Edit: I honestly think the % stuff is coming from the general estimate of how much the trans will take from a stock car. Example, the 15% for a FWD stick. Why, because as the power goes up so does the requirement for a beefier trans behind it. More metal to handle the power output / the more stuff that is needed to not break once the extra torque is applied, you get more mass, friction, etc.. so it takes more power to turn. So the 15% estimate should be close. I really want to hear the logic behind why it is a set percentage, not the generic this is how it is. To me the idea of the set percentage is flawed.

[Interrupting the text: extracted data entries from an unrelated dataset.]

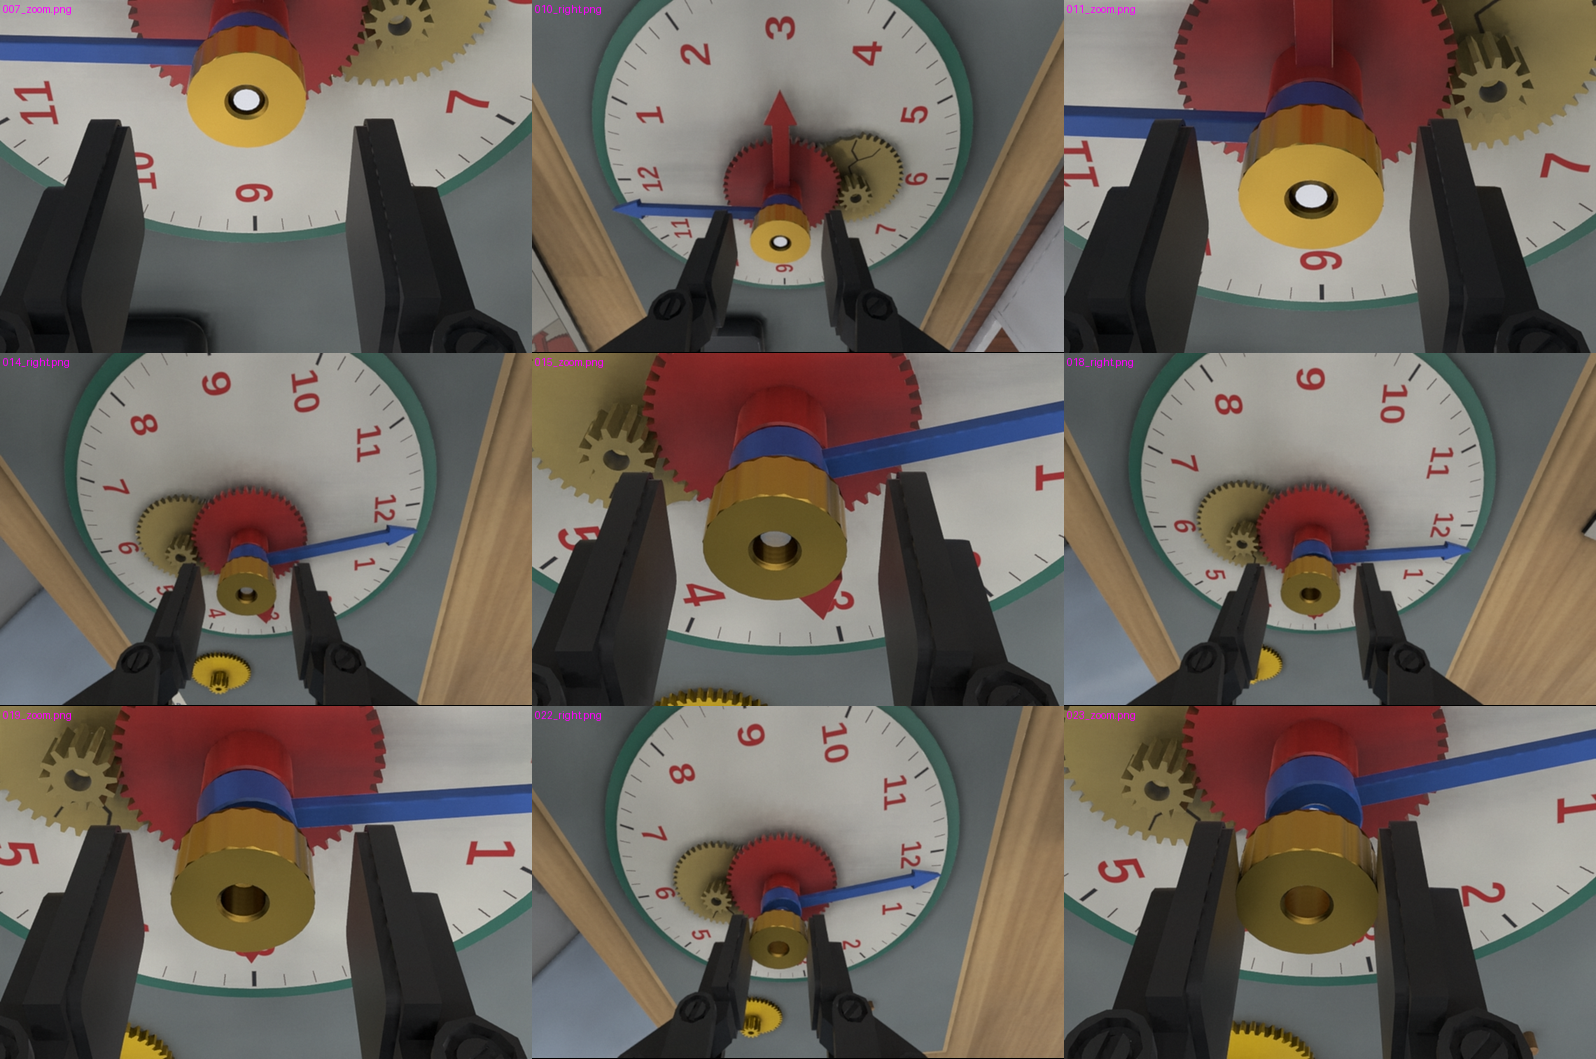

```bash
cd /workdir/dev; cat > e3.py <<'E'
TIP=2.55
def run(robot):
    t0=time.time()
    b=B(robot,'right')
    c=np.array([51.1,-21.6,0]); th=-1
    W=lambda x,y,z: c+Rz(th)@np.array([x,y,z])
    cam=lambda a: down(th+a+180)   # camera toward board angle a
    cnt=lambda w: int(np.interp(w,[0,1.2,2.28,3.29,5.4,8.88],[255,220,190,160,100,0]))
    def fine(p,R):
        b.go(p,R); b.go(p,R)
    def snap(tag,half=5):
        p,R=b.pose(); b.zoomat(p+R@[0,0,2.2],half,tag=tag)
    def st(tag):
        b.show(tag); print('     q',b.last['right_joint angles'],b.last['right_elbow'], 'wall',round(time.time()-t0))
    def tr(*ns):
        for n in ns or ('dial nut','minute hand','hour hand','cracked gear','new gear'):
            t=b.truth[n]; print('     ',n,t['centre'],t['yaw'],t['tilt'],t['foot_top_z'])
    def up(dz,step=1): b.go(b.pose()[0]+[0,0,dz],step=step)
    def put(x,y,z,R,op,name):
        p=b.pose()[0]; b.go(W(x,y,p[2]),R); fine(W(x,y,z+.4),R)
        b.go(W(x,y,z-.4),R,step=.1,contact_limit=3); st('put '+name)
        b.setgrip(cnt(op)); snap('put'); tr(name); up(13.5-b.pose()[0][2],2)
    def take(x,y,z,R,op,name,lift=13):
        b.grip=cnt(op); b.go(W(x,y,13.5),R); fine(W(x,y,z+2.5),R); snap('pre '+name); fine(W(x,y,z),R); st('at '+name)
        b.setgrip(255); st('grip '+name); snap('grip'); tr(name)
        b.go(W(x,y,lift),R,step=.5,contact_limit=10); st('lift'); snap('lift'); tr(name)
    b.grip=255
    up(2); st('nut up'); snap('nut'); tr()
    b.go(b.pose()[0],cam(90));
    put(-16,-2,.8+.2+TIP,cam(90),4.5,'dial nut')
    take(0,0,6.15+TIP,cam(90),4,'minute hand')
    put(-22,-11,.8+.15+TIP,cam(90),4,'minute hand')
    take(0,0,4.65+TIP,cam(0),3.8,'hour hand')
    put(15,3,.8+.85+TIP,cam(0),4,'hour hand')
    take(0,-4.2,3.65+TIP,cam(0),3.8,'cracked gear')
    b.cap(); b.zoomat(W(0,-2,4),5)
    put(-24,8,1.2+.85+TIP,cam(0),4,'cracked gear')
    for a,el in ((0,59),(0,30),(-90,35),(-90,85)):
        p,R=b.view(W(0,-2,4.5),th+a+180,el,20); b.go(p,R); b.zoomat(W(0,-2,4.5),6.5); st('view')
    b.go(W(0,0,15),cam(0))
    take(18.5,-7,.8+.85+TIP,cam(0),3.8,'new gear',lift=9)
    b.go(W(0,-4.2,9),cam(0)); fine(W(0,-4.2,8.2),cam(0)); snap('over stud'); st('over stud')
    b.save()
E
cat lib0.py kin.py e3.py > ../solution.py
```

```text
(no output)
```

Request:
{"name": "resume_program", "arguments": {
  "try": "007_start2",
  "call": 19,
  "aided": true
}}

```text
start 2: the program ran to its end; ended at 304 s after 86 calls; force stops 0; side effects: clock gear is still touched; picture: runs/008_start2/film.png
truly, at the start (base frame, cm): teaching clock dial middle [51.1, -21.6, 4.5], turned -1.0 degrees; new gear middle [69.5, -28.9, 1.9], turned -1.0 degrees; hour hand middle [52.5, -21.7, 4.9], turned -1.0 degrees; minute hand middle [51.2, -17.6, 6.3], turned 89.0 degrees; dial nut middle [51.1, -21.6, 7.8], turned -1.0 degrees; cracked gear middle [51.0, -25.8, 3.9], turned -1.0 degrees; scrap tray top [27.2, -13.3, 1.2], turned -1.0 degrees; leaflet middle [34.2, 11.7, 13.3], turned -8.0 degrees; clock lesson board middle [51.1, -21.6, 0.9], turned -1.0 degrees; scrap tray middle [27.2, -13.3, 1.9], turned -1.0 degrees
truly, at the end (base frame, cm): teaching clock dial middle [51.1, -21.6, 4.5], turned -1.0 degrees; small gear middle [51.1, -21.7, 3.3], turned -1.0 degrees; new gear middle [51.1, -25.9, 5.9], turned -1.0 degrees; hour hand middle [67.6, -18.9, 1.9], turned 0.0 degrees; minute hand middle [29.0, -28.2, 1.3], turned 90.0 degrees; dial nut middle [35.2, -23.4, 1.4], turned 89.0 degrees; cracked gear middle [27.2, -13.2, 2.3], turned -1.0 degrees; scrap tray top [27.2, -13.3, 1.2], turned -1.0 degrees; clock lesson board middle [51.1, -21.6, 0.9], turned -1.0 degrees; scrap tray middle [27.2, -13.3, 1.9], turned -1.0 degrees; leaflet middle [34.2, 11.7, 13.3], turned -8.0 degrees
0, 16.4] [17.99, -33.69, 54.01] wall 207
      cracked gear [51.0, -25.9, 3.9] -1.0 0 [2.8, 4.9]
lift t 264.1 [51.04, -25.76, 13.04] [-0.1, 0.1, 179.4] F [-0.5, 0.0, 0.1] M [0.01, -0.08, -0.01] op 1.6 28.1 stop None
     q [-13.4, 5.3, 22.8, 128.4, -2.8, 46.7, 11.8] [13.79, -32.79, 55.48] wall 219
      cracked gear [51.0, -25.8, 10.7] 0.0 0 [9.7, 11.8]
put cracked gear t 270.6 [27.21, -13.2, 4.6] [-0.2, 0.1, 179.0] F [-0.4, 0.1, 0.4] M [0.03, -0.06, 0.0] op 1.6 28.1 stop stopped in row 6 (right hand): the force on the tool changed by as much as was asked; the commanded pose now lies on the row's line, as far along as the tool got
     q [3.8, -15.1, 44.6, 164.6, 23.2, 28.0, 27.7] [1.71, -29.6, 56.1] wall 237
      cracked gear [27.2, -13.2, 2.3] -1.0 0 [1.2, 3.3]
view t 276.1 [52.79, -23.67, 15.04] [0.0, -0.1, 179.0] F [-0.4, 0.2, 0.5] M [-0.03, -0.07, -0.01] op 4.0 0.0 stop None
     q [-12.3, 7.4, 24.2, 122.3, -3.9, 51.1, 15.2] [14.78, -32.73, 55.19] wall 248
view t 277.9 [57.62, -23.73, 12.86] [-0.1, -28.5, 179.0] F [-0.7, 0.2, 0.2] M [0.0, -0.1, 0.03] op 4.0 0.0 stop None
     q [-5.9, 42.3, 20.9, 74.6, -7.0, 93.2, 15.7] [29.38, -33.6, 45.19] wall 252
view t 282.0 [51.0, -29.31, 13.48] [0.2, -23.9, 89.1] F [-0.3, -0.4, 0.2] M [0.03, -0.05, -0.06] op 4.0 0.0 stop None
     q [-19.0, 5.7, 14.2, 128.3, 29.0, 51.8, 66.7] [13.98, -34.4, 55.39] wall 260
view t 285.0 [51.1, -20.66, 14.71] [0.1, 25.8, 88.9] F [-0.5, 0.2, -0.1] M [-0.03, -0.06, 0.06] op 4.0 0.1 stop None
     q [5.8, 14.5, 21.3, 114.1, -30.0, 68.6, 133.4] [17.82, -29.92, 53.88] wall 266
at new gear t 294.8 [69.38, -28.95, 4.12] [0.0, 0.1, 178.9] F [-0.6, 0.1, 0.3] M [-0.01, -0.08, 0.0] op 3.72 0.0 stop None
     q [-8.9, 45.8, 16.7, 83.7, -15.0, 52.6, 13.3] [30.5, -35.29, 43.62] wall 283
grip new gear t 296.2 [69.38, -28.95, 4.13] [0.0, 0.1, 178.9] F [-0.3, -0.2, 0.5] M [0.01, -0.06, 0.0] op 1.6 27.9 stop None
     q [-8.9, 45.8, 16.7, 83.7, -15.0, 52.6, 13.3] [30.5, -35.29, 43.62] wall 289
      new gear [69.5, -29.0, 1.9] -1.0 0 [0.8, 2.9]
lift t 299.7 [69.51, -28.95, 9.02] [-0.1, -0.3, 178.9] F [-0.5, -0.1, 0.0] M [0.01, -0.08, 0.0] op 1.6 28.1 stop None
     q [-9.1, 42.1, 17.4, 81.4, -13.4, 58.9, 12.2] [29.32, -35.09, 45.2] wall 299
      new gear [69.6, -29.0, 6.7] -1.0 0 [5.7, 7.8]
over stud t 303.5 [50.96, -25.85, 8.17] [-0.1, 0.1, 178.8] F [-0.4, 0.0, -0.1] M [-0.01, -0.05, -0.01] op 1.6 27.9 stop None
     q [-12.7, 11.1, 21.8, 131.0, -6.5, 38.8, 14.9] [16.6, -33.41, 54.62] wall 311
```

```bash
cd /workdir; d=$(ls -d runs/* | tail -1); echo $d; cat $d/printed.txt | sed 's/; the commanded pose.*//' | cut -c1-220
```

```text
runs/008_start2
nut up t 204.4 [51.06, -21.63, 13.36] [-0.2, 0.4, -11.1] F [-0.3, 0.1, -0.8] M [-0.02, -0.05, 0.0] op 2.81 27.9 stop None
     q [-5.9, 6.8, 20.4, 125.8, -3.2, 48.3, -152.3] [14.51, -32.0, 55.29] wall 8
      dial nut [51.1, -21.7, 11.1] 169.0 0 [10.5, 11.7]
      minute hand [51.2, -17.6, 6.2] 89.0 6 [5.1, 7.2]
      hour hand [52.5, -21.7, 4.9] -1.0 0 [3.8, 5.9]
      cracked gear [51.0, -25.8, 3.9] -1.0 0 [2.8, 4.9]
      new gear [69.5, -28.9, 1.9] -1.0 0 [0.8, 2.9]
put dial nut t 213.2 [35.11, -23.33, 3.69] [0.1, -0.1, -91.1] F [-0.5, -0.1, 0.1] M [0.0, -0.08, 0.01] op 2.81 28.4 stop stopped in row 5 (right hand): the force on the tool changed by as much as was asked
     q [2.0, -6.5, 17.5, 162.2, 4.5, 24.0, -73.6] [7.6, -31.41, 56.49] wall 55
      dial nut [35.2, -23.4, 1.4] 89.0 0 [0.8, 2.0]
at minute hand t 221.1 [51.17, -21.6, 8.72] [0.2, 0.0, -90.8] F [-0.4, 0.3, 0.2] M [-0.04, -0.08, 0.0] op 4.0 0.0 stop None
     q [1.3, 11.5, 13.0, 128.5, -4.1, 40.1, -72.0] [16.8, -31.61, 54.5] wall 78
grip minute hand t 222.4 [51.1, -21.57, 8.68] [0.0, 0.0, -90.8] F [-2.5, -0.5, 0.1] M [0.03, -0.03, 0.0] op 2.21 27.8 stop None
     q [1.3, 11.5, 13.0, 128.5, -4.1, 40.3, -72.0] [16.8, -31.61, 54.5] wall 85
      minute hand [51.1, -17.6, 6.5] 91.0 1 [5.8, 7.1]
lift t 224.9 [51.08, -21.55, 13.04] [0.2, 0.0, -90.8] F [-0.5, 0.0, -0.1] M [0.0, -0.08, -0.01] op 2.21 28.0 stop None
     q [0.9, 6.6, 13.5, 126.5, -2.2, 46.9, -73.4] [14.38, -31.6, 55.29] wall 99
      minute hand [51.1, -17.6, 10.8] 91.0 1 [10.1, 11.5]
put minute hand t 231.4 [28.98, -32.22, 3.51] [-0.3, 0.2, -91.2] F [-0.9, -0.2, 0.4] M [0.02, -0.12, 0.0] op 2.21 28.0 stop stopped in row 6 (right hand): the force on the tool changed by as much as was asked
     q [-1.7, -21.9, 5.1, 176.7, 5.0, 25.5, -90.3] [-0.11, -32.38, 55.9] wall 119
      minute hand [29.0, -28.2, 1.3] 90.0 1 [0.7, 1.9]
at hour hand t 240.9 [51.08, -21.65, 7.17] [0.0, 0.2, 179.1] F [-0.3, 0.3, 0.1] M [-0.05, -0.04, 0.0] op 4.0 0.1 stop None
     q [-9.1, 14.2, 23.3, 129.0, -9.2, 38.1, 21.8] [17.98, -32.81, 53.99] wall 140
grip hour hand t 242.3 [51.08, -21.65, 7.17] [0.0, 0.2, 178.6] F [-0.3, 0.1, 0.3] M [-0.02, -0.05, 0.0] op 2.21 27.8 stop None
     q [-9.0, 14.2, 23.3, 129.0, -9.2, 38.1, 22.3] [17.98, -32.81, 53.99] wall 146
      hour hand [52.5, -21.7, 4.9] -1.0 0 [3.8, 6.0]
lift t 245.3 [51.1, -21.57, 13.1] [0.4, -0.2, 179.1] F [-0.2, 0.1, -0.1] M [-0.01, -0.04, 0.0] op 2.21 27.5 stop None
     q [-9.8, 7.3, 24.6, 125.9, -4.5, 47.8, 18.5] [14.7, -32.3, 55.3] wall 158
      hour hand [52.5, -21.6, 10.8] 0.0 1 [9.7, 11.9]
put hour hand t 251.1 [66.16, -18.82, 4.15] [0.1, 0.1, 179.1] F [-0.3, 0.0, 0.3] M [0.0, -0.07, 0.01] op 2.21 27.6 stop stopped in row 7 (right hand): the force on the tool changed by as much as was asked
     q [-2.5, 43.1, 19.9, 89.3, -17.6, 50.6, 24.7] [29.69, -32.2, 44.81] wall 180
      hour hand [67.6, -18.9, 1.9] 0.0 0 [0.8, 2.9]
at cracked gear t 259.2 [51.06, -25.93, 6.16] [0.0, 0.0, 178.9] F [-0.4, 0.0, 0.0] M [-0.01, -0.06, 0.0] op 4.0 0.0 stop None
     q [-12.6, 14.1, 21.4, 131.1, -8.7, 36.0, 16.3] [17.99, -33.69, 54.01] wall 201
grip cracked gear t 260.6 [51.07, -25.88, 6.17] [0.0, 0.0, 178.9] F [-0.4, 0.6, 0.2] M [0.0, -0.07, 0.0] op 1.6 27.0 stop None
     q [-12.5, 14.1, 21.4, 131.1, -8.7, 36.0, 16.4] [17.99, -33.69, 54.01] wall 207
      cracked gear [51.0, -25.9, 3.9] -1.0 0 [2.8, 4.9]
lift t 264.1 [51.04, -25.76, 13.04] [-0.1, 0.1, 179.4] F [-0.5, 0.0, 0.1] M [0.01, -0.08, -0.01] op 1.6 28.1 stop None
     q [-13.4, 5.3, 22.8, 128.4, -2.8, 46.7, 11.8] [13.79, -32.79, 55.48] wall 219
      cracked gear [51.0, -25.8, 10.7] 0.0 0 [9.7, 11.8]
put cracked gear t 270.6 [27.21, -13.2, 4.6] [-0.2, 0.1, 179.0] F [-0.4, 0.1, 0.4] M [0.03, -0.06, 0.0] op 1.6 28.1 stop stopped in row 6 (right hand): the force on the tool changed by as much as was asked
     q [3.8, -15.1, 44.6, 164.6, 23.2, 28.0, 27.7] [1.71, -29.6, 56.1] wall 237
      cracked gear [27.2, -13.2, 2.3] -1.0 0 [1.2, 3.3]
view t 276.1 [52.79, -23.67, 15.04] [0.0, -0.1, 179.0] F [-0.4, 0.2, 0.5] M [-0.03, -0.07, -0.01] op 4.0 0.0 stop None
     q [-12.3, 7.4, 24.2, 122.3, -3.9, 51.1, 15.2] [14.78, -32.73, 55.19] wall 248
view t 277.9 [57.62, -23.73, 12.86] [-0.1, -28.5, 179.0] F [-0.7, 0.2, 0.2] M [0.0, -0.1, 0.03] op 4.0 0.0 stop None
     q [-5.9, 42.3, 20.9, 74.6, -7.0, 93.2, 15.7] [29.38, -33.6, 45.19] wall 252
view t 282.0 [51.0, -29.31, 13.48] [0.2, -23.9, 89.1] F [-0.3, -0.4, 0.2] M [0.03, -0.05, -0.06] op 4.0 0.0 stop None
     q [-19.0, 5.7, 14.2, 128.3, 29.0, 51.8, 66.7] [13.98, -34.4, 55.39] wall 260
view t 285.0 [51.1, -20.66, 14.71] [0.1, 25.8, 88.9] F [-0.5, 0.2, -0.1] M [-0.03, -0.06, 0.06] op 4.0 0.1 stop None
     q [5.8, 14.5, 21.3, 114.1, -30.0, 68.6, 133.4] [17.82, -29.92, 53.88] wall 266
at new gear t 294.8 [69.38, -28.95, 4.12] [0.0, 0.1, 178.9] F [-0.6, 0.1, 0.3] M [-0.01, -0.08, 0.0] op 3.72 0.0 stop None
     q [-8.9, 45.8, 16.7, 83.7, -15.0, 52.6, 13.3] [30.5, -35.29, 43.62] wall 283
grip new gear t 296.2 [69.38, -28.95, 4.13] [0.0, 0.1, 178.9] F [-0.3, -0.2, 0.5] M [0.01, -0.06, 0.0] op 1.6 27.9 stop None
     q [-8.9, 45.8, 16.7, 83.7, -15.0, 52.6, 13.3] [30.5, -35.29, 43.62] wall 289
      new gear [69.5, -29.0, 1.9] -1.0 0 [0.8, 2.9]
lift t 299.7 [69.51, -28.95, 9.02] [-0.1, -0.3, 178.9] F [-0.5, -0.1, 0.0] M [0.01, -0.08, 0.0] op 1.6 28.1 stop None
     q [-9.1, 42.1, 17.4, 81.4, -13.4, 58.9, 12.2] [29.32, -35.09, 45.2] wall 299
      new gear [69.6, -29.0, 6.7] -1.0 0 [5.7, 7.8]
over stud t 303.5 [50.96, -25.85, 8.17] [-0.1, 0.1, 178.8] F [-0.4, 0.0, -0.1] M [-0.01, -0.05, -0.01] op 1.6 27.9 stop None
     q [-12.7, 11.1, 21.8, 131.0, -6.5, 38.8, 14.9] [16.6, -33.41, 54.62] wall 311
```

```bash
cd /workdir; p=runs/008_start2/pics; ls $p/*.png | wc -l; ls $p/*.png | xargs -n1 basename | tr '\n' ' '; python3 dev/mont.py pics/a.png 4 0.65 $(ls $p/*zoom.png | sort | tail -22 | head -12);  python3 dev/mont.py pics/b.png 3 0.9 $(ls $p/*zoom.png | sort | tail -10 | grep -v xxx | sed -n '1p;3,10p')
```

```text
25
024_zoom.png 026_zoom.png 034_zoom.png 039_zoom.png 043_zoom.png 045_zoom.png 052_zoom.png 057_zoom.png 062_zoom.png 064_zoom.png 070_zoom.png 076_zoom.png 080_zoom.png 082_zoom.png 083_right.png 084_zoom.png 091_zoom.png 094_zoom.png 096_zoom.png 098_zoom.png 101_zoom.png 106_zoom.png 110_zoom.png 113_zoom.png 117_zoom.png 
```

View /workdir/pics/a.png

If you gain 15hp at the flywheel over stock from tuning I think you should see around 15 at the ground unless your causing slip somewhere or changed the speed your spinning stuff to get that power (increasing the redline could mean more drag from bearings in the trans, etc). Why? because the power to turn the transmission, etc has already been lost.

 

The issue is that it's harder to accelerate objects with mass faster. So you lose more because it takes more power to spin the same amount of mass from x rpm to y rpm in a shorter amount of time. Think of it in extremes, to accelerate a one ton flywheel to 10rpms in one minute would be easy even by hand. To accelerate it to 10rpm instantly would require an infinite amount of torque. Back off from instantaneous a bit and it still takes a lot of power to spin up the rotating mass faster.

 

Why, thank you sir. That is what I was looking for, I didn't think about it from that angle. I was thinking of RPM when I put speed into my logic, not accelerating those parts. Like you would be doing on a dyno. However, torque at a set rpm (such as cruising would equal stock drivetrain loss giving you a set amount of loss, not a percentage), but who gives a crap unless your trying for better gas mileage. So my logic was only half flawed. It is loss due to friction (constant set amount) + loss due to the acceleration of mass (mass constant + change in speed -the variable I missed) = more lost with extra power, im not going to figure that math out and stick with the guesstimate 15%.

 

hmm good answer 187

 

I knew I was missing something, but I could never get someone to give the why behind the common knowledge answer.

 

Think of it this way... HP is just a calculation of work done over time (P = W/t). To accelerate quicker, you have to do the same amount of work in less time. This is represented as a higher HP number. Because the calculation involves multiplication, anything that changes the rate of acceleration (frictional losses, inertial losses, etc...) is going to have a percentage effect on the HP number. These are just the rules of Algebra.